When working with datasets that include content in multiple languages, it’s important to ensure that both documents and queries are processed correctly. This guide explains how to index and search multilingual datasets in Meilisearch, highlighting best practices, useful features, and what to avoid. If you have a multilingual dataset, the best practice is to create one index per language.

Benefits

  • Provides natural sharding of your data by language, making it easier to maintain and scale.
  • Lets you apply language-specific settings, such as stop words, and separators.
  • Simplifies the handling of complex languages like Chinese or Japanese, which require specialized tokenizers.

Searching across languages

If you want to allow users to search in more than one language at once, you can:
  • Run a multi-search, querying several indexes in parallel.
  • Use federated search, aggregating results from multiple language indexes into a single response.

Create a single index for multiple languages

In some cases, you may prefer to keep multiple languages in a single index. This approach is generally acceptable for proof of concepts or datasets with fewer than ~1M documents.

When it works well

  • Suitable for languages that use spaces to separate words and share similar tokenization behavior (e.g., English, French, Italian, Spanish, Portuguese).
  • Useful when you want a simple setup without maintaining multiple indexes.

Limitations

  • Languages with compound words (like German) or diacritics that change meaning (like Swedish), as well as non-space-separated writing systems (like Chinese, or Japanese), work better in their own index since they require specialized tokenizers.
  • Chinese and Japanese documents should not be mixed in the same field, since distinguishing between them automatically is very difficult. Each of these languages works best in its own dedicated index. However, if fields are strictly separated by language (e.g., title_zh always Chinese, title_ja always Japanese), it is possible to store them in the same index.
  • As the number of documents and languages grows, performance and relevancy can decrease, since queries must run across a larger, mixed dataset.

Best practices for the single index approach

  • Use language-specific field names with a prefix or suffix (e.g., title_fr, title_en, or fr_title).
  • Declare these fields as localized attributes so Meilisearch can apply the correct tokenizer to each one.
  • This allows you to filter and search by language, even when multiple languages are stored in the same index.

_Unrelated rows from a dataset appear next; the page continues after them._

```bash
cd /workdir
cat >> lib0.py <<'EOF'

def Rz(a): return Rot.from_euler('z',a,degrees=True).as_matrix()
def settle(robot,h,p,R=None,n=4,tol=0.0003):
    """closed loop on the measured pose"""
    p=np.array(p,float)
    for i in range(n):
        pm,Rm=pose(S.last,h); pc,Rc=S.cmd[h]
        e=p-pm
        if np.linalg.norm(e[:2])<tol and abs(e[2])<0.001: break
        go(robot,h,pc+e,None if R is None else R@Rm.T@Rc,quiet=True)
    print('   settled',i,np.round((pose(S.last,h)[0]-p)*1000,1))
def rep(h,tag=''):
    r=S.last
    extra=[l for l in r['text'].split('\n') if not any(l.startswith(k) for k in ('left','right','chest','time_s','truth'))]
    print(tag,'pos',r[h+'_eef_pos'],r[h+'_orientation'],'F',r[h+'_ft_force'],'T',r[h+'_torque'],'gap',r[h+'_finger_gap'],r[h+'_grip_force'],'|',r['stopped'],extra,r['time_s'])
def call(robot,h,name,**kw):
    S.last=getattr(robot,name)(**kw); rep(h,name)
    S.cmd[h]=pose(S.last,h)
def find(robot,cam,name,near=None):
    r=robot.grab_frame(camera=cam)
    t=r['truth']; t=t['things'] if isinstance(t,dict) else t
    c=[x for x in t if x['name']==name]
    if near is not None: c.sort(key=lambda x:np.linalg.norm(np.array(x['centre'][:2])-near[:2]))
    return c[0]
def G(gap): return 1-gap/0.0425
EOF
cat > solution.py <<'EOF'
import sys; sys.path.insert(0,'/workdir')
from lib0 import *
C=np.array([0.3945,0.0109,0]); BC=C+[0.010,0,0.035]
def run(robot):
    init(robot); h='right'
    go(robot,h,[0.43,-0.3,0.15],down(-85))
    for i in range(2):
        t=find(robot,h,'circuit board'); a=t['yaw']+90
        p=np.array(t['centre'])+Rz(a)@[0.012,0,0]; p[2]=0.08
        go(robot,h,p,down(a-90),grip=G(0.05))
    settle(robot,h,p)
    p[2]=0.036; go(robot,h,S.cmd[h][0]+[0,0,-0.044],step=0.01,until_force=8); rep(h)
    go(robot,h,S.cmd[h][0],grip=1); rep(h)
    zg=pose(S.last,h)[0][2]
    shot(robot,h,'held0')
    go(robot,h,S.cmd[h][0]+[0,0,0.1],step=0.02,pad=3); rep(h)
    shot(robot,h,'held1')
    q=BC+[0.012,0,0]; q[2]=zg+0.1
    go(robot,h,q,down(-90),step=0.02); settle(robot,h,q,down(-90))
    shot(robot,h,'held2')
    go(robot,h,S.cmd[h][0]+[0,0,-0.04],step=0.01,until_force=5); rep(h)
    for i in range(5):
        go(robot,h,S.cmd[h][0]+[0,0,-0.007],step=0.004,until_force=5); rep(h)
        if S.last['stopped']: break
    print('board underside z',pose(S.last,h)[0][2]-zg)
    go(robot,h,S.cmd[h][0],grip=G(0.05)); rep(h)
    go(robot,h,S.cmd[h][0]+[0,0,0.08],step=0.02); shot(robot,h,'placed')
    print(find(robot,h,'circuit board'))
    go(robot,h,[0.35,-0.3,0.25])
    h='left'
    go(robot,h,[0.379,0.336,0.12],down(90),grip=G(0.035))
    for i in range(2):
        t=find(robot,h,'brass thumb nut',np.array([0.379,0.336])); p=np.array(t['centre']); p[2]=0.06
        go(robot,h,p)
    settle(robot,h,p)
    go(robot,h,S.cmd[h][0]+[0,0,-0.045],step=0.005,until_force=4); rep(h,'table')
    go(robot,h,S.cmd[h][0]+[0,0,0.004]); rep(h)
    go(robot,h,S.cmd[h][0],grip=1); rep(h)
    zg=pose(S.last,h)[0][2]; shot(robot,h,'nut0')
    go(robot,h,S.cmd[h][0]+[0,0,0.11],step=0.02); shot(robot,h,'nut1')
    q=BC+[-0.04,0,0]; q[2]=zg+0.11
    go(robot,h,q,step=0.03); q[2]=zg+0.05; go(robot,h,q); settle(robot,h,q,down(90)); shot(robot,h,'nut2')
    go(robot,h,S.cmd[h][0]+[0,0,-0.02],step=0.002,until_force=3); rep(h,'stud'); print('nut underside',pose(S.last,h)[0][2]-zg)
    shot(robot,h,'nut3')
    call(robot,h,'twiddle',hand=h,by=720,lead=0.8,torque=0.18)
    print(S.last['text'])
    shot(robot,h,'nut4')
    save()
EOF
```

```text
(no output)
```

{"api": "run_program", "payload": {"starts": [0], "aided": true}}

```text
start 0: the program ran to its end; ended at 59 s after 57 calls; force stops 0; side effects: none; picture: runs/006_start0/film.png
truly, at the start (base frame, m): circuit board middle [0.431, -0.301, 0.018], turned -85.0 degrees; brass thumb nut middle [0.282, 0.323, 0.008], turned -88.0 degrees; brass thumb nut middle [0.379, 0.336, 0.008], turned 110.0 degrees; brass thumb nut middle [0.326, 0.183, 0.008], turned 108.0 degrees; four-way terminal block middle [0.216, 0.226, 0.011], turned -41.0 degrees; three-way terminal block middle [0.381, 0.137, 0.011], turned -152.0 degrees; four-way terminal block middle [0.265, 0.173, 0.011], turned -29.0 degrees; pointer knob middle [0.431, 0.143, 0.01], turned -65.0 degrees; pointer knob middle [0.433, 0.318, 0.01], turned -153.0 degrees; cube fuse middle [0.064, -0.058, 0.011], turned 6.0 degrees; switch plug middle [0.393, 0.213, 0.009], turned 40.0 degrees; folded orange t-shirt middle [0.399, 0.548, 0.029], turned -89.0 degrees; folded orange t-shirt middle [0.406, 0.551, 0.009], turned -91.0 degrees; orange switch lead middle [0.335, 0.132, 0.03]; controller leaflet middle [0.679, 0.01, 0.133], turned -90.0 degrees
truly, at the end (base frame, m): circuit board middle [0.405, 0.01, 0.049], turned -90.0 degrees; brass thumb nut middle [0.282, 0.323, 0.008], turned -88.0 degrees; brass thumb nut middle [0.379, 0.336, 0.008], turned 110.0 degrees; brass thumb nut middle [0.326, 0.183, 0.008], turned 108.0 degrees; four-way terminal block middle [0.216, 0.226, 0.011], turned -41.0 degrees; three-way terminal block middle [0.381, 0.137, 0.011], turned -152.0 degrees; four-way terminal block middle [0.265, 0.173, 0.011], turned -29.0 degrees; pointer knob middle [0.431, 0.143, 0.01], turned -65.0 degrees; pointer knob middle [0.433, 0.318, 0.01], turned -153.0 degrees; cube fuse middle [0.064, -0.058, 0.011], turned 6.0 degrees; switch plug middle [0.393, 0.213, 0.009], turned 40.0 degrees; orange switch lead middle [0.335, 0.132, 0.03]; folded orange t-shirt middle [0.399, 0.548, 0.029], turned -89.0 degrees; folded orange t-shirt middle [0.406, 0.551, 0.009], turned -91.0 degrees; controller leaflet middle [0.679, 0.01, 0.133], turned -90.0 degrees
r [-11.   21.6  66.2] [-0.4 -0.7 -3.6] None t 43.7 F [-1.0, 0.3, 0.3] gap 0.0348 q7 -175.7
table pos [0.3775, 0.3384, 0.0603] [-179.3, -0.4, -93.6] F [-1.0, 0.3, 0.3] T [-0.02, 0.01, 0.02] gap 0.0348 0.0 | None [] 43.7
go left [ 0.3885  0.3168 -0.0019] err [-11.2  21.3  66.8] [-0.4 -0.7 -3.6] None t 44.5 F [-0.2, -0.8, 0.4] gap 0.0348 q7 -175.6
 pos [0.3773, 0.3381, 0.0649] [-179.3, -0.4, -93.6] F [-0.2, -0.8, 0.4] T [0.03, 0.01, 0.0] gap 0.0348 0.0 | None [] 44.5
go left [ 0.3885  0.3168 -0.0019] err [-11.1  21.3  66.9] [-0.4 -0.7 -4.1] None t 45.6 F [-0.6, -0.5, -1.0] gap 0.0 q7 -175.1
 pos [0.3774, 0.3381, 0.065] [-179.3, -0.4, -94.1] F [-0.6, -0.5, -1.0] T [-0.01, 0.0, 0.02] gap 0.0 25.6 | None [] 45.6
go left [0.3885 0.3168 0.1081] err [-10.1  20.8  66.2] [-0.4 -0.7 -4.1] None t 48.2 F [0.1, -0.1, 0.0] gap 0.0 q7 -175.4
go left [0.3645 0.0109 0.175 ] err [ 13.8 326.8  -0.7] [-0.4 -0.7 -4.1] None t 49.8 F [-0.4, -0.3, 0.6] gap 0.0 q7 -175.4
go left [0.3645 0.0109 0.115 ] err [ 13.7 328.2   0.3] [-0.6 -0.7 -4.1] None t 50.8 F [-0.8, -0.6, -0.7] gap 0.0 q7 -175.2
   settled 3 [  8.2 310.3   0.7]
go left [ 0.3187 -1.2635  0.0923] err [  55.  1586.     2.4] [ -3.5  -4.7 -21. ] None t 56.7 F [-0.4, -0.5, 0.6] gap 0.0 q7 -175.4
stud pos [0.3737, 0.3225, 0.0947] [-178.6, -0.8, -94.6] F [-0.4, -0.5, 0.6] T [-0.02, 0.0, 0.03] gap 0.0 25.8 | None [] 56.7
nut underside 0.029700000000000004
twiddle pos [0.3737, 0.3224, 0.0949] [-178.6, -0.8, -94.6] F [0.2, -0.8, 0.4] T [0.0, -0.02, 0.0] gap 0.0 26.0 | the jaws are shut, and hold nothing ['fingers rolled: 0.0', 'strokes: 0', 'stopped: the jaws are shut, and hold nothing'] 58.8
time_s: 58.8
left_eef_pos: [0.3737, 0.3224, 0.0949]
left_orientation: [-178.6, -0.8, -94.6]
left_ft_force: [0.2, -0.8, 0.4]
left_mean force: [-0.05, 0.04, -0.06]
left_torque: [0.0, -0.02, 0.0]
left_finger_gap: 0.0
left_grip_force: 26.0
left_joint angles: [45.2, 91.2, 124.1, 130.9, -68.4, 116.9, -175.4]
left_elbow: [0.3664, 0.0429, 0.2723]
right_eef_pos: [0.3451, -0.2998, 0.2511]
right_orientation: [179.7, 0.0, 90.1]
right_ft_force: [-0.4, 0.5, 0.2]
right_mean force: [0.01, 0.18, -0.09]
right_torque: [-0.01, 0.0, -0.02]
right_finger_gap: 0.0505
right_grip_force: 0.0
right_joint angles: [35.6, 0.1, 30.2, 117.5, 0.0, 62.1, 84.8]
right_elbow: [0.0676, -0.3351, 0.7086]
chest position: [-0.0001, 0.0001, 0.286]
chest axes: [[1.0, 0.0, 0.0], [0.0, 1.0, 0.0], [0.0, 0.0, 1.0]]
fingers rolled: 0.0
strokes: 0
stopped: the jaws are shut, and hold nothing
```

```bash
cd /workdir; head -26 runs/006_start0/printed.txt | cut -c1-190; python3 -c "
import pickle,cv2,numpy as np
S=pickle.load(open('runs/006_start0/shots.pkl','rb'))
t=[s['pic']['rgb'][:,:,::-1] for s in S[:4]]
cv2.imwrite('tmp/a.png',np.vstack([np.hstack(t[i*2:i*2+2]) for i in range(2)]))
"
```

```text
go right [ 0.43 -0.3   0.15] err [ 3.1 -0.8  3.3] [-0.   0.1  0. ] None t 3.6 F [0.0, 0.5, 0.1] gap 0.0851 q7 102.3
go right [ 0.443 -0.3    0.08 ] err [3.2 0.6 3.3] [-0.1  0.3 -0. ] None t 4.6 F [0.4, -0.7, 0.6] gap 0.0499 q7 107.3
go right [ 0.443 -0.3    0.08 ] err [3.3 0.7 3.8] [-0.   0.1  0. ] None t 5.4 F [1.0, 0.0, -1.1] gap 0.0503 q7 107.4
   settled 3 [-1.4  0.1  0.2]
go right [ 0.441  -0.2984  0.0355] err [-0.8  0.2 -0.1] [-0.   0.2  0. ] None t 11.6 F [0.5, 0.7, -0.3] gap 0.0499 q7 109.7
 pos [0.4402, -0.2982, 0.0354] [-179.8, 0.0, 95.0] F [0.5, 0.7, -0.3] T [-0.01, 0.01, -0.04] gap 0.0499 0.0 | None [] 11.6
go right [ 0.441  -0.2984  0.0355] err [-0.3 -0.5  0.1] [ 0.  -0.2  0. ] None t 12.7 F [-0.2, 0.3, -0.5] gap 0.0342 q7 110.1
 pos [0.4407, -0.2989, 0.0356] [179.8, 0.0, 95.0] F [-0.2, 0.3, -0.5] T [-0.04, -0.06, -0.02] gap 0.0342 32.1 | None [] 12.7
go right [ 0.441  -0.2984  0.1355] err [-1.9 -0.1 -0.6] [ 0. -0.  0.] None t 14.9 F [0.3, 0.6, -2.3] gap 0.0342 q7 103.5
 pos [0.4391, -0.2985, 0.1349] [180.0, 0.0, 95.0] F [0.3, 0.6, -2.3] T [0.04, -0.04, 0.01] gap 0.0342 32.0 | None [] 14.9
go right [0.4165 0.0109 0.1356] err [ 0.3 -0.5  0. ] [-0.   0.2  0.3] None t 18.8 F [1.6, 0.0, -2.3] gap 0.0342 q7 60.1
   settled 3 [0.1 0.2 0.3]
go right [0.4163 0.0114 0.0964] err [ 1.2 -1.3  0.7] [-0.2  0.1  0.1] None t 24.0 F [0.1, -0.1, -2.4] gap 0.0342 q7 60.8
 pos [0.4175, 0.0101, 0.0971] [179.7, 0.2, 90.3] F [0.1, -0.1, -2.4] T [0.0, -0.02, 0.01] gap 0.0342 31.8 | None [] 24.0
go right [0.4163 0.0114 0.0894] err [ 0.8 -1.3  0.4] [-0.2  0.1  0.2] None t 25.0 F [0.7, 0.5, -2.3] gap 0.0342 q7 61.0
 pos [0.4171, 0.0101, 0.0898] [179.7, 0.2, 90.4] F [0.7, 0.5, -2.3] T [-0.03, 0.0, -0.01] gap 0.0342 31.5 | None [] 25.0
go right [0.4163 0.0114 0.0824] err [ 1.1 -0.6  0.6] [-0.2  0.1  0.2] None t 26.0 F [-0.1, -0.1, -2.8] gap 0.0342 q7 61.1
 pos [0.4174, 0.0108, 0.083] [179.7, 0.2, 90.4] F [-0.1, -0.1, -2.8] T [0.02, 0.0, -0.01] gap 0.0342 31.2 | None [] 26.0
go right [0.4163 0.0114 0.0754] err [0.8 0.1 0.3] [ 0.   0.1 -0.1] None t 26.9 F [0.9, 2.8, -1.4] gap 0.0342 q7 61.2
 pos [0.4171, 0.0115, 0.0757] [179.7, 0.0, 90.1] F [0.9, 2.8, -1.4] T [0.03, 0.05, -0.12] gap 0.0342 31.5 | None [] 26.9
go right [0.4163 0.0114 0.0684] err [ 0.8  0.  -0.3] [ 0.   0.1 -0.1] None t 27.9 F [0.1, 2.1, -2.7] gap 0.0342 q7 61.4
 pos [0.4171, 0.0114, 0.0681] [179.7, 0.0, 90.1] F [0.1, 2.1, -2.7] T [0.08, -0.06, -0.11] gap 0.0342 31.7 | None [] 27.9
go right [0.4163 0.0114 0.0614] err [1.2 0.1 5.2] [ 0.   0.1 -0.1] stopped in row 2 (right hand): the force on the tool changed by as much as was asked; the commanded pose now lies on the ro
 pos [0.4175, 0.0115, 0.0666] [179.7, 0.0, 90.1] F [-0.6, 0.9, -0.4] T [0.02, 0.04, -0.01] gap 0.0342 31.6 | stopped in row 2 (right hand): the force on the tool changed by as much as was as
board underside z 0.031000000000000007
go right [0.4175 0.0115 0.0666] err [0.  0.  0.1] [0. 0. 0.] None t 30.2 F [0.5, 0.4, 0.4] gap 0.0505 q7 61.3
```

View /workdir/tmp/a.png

Language detection and configuration

Accurate language detection is essential for applying the right tokenizer and normalization rules, which directly impact search quality. By default, Meilisearch automatically detects the language of your documents and queries. This automatic detection works well in most cases, especially with longer texts. However, results can vary depending on the type of input:
  • Documents: detection is generally reliable for longer content, but short snippets may produce less accurate results.
  • Queries: short or partial inputs (such as type-as-you-search) are harder to identify correctly, making explicit configuration more important.
When you explicitly set localizedAttributes for documents and locales for queries, you restrict the detection to the languages you’ve declared. Benefits:
  • Meilisearch only chooses between the specified languages (e.g., English vs German).
  • Detection is more reliable and consistent, reducing mismatches.
For search to work effectively, queries must be tokenized and normalized in the same way as documents. If strategies are not aligned, queries may fail to match even when the correct terms exist in the index.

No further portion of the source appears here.